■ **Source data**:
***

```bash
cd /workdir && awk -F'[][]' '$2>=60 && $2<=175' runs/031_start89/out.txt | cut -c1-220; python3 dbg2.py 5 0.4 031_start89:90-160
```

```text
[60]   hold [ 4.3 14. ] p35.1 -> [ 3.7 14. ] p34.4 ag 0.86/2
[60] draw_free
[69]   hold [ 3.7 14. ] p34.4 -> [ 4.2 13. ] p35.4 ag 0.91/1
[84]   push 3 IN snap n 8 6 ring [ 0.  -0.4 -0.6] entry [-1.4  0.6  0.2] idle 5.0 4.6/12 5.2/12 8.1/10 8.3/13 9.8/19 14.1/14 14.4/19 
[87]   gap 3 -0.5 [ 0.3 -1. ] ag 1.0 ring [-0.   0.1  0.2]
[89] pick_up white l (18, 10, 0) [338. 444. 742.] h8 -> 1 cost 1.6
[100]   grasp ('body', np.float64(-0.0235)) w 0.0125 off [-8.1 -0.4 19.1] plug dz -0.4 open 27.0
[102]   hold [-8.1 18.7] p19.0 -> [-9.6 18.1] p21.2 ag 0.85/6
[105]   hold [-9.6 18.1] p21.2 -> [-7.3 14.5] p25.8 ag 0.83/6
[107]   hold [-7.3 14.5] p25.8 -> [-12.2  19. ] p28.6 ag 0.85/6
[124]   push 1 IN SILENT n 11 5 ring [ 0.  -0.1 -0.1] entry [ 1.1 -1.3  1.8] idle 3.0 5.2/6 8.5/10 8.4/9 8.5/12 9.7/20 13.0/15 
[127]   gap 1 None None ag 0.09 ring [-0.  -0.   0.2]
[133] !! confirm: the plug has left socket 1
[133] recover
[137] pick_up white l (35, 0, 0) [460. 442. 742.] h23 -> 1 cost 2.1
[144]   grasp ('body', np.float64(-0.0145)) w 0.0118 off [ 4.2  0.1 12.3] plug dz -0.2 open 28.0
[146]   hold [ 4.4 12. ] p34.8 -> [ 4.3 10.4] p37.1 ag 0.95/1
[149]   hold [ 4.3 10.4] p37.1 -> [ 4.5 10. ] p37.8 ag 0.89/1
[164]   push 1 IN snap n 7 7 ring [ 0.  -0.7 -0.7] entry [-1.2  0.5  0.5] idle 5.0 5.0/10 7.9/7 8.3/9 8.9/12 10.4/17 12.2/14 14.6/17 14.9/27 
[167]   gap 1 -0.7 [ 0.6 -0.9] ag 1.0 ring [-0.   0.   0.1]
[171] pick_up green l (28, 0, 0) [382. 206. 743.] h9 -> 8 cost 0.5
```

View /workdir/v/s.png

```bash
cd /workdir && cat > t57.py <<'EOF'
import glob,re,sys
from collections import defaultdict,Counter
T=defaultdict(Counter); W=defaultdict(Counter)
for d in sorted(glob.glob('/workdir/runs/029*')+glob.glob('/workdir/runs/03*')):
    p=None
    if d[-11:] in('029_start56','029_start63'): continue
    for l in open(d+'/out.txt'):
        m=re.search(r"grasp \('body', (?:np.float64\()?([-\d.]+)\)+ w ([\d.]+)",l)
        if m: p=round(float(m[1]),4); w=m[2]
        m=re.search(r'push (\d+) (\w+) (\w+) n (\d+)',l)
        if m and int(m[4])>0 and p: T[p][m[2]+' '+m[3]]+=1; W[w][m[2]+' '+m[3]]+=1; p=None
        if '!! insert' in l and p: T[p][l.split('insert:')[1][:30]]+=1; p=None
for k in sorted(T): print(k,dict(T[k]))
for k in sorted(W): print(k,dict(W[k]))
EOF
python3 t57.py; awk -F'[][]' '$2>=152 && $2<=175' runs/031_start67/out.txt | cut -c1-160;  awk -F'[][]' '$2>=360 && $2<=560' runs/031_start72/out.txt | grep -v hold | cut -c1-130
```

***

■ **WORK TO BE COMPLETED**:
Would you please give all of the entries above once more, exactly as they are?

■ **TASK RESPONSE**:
```bash
cd /workdir && awk -F'[][]' '$2>=60 && $2<=175' runs/031_start89/out.txt | cut -c1-220; python3 dbg2.py 5 0.4 031_start89:90-160
```

```text
[60]   hold [ 4.3 14. ] p35.1 -> [ 3.7 14. ] p34.4 ag 0.86/2
[60] draw_free
[69]   hold [ 3.7 14. ] p34.4 -> [ 4.2 13. ] p35.4 ag 0.91/1
[84]   push 3 IN snap n 8 6 ring [ 0.  -0.4 -0.6] entry [-1.4  0.6  0.2] idle 5.0 4.6/12 5.2/12 8.1/10 8.3/13 9.8/19 14.1/14 14.4/19 
[87]   gap 3 -0.5 [ 0.3 -1. ] ag 1.0 ring [-0.   0.1  0.2]
[89] pick_up white l (18, 10, 0) [338. 444. 742.] h8 -> 1 cost 1.6
[100]   grasp ('body', np.float64(-0.0235)) w 0.0125 off [-8.1 -0.4 19.1] plug dz -0.4 open 27.0
[102]   hold [-8.1 18.7] p19.0 -> [-9.6 18.1] p21.2 ag 0.85/6
[105]   hold [-9.6 18.1] p21.2 -> [-7.3 14.5] p25.8 ag 0.83/6
[107]   hold [-7.3 14.5] p25.8 -> [-12.2  19. ] p28.6 ag 0.85/6
[124]   push 1 IN SILENT n 11 5 ring [ 0.  -0.1 -0.1] entry [ 1.1 -1.3  1.8] idle 3.0 5.2/6 8.5/10 8.4/9 8.5/12 9.7/20 13.0/15 
[127]   gap 1 None None ag 0.09 ring [-0.  -0.   0.2]
[133] !! confirm: the plug has left socket 1
[133] recover
[137] pick_up white l (35, 0, 0) [460. 442. 742.] h23 -> 1 cost 2.1
[144]   grasp ('body', np.float64(-0.0145)) w 0.0118 off [ 4.2  0.1 12.3] plug dz -0.2 open 28.0
[146]   hold [ 4.4 12. ] p34.8 -> [ 4.3 10.4] p37.1 ag 0.95/1
[149]   hold [ 4.3 10.4] p37.1 -> [ 4.5 10. ] p37.8 ag 0.89/1
[164]   push 1 IN snap n 7 7 ring [ 0.  -0.7 -0.7] entry [-1.2  0.5  0.5] idle 5.0 5.0/10 7.9/7 8.3/9 8.9/12 10.4/17 12.2/14 14.6/17 14.9/27 
[167]   gap 1 -0.7 [ 0.6 -0.9] ag 1.0 ring [-0.   0.   0.1]
[171] pick_up green l (28, 0, 0) [382. 206. 743.] h9 -> 8 cost 0.5
```

View /workdir/v/s.png

```bash
cd /workdir && cat > t57.py <<'EOF'
import glob,re,sys
from collections import defaultdict,Counter
T=defaultdict(Counter); W=defaultdict(Counter)
for d in sorted(glob.glob('/workdir/runs/029*')+glob.glob('/workdir/runs/03*')):
    p=None
    if d[-11:] in('029_start56','029_start63'): continue
    for l in open(d+'/out.txt'):
        m=re.search(r"grasp \('body', (?:np.float64\()?([-\d.]+)\)+ w ([\d.]+)",l)
        if m: p=round(float(m[1]),4); w=m[2]
        m=re.search(r'push (\d+) (\w+) (\w+) n (\d+)',l)
        if m and int(m[4])>0 and p: T[p][m[2]+' '+m[3]]+=1; W[w][m[2]+' '+m[3]]+=1; p=None
        if '!! insert' in l and p: T[p][l.split('insert:')[1][:30]]+=1; p=None
for k in sorted(T): print(k,dict(T[k]))
for k in sorted(W): print(k,dict(W[k]))
EOF
python3 t57.py; awk -F'[][]' '$2>=152 && $2<=175' runs/031_start67/out.txt | cut -c1-160;  awk -F'[][]' '$2>=360 && $2<=560' runs/031_start72/out.txt | grep -v hold | cut -c1-130
```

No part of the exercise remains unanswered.